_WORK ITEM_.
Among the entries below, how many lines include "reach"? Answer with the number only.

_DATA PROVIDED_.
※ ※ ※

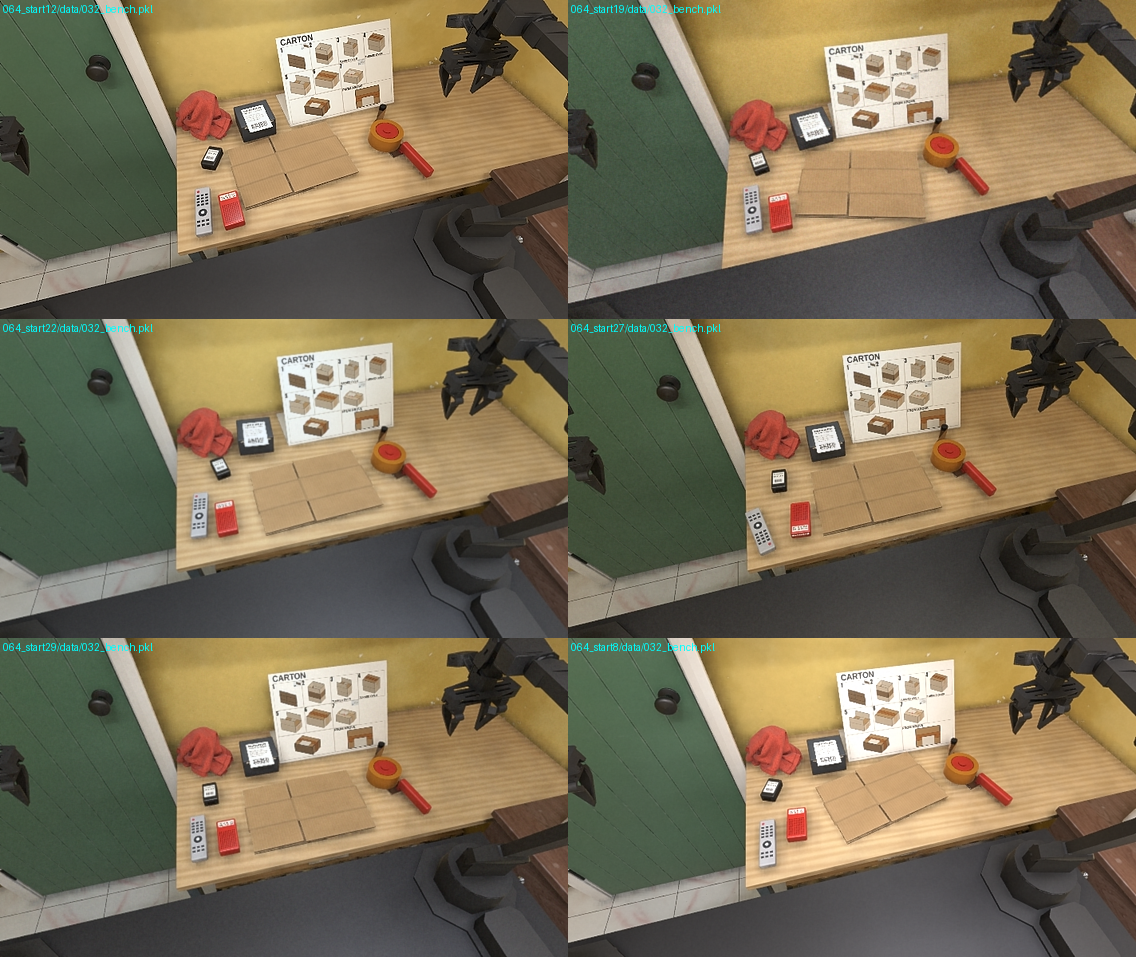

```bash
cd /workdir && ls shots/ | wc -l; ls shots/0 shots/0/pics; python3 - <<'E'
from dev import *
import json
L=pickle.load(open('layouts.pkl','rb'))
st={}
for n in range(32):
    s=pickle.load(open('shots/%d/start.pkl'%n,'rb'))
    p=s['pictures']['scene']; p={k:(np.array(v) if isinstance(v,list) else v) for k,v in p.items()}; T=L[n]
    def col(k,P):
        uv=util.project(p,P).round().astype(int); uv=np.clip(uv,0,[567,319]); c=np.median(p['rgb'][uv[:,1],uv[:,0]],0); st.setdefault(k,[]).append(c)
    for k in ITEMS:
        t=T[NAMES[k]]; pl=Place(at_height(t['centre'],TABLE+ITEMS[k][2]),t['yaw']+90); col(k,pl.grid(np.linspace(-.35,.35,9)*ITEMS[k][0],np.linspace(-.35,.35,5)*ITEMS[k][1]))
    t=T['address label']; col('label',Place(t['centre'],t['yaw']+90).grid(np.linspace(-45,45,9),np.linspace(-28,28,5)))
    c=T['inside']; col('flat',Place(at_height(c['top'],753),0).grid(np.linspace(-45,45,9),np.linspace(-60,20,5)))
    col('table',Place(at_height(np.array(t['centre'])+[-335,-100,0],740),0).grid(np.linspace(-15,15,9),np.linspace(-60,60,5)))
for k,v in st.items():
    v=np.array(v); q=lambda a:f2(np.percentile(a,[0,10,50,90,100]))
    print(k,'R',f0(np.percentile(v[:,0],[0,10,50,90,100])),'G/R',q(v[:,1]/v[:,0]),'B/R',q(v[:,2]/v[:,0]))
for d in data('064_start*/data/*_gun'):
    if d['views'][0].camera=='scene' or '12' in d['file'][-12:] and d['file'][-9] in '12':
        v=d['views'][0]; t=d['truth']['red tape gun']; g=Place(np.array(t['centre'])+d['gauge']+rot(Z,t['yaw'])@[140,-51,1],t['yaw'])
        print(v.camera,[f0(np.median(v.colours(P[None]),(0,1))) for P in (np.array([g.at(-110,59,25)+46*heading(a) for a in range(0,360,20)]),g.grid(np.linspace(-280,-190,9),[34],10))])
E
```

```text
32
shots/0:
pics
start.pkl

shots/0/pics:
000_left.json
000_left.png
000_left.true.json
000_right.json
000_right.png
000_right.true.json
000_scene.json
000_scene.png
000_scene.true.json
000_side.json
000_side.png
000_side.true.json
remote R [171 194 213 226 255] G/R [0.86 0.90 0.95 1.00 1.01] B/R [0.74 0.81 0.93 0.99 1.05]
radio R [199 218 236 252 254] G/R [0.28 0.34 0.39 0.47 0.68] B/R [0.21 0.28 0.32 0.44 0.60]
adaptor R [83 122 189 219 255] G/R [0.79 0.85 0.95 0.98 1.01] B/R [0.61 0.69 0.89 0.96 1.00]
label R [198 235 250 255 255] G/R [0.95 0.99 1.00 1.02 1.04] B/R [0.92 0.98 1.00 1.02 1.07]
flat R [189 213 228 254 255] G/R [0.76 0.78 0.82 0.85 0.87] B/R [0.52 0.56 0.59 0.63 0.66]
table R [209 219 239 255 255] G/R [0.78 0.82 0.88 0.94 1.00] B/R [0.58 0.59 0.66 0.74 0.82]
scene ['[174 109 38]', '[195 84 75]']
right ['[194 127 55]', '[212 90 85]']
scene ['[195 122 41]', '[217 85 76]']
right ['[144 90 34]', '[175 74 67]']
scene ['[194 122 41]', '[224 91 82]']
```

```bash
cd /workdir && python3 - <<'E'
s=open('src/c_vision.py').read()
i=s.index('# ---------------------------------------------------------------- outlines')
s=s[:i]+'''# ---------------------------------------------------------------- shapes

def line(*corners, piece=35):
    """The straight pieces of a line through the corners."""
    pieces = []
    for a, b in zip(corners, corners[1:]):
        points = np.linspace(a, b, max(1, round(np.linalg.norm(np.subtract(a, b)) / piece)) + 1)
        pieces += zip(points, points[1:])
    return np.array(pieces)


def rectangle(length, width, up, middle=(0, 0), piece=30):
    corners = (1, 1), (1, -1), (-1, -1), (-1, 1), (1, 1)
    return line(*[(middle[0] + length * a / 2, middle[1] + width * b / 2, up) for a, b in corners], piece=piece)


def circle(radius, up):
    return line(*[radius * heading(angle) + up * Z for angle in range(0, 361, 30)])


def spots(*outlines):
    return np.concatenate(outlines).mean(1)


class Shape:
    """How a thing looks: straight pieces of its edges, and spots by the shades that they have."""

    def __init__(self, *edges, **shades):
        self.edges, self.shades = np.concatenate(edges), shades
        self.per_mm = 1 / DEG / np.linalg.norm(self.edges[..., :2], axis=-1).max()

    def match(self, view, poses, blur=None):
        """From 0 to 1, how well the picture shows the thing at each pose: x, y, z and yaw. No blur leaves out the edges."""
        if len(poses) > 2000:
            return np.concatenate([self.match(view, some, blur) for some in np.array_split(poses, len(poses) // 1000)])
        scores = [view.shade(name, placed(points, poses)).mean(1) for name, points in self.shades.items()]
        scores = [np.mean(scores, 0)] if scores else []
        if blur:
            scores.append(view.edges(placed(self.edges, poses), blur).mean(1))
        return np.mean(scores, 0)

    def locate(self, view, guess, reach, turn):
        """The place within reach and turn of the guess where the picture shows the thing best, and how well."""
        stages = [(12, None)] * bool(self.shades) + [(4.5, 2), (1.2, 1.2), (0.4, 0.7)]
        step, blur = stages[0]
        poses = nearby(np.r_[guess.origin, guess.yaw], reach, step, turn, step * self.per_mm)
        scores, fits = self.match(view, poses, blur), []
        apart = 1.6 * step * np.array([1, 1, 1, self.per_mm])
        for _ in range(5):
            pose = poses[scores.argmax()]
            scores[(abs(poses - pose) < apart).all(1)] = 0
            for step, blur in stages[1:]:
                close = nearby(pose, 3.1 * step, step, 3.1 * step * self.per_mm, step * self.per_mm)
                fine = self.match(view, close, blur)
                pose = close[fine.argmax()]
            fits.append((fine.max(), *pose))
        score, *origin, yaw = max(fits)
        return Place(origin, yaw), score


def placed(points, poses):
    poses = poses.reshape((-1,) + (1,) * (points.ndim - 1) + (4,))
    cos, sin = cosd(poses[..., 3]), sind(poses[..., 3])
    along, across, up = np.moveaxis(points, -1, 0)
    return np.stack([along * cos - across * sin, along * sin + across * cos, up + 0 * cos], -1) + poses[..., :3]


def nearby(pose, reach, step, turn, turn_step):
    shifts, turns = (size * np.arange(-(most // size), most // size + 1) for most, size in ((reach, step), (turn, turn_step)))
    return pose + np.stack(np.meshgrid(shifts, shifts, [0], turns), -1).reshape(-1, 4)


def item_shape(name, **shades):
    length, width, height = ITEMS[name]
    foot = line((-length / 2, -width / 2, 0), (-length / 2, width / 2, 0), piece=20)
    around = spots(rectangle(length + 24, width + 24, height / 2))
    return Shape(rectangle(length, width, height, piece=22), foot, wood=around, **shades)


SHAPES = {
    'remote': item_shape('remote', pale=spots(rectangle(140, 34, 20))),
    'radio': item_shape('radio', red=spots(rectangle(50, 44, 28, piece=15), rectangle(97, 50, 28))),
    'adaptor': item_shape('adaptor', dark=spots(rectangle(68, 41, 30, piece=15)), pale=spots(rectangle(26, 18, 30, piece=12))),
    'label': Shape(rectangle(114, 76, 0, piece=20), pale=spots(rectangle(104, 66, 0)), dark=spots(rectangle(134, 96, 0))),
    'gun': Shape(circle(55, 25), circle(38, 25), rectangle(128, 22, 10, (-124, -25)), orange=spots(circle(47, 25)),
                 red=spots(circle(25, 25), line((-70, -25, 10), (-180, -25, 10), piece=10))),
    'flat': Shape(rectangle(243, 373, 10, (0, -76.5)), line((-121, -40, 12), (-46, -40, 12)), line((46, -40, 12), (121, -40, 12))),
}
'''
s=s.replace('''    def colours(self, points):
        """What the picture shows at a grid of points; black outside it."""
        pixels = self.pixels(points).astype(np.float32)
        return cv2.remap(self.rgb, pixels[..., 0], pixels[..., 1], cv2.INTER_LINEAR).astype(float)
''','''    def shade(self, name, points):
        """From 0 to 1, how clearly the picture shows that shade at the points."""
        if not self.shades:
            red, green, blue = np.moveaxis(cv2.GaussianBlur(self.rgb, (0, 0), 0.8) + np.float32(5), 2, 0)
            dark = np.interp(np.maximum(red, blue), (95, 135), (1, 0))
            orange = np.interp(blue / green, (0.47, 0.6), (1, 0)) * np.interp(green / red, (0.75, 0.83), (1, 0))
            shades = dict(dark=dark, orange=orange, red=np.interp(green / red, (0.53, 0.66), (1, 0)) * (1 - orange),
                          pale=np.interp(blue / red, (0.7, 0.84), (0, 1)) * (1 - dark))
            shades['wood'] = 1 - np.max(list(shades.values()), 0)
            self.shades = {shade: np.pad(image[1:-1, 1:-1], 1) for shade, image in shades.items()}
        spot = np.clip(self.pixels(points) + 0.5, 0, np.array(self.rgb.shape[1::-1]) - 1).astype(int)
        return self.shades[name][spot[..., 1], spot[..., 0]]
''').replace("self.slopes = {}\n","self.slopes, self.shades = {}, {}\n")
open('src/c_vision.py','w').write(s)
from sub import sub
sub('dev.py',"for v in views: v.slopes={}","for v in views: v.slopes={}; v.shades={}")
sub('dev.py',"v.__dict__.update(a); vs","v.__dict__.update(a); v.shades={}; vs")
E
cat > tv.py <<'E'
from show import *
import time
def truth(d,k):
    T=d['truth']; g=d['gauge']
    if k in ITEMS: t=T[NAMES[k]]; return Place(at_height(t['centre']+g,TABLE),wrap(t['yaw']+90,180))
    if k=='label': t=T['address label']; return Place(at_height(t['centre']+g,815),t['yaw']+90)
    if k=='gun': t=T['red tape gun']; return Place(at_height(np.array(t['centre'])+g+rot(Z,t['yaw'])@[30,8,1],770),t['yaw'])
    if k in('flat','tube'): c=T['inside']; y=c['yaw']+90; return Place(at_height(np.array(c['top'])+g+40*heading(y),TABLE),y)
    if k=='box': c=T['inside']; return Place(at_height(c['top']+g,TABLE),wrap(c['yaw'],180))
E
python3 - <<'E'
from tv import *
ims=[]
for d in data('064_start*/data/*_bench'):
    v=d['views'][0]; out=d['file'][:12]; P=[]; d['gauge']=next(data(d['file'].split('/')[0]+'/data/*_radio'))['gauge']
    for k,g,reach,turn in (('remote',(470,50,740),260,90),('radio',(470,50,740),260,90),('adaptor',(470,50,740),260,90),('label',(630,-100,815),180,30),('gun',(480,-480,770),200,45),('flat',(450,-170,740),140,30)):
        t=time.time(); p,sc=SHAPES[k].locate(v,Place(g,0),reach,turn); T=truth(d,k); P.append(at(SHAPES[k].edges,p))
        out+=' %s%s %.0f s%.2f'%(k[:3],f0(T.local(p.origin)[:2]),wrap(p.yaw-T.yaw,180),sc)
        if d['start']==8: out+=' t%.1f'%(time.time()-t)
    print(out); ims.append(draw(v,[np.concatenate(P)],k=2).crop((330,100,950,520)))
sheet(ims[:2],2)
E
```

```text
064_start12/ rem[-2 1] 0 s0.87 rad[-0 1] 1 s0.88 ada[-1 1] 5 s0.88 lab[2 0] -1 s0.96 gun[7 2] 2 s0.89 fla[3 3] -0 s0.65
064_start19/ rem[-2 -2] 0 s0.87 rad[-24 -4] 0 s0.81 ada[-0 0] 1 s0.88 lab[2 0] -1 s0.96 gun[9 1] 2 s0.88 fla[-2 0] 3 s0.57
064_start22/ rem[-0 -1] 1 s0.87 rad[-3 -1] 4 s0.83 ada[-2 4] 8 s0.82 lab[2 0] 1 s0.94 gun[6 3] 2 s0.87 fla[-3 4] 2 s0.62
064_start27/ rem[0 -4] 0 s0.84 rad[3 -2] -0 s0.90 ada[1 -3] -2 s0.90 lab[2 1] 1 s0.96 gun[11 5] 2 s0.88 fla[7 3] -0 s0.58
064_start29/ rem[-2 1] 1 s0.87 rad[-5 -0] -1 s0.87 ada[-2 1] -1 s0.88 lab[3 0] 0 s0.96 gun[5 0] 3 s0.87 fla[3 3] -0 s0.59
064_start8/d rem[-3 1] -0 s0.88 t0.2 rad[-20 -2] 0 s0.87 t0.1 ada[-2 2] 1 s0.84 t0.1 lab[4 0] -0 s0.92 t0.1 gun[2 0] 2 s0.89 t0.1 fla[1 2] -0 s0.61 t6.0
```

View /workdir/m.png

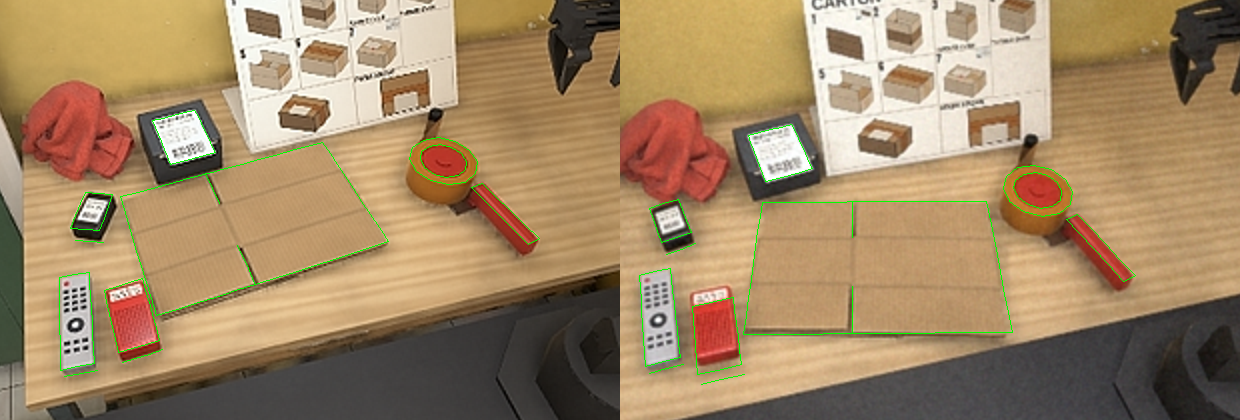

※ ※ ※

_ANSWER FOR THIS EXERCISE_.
7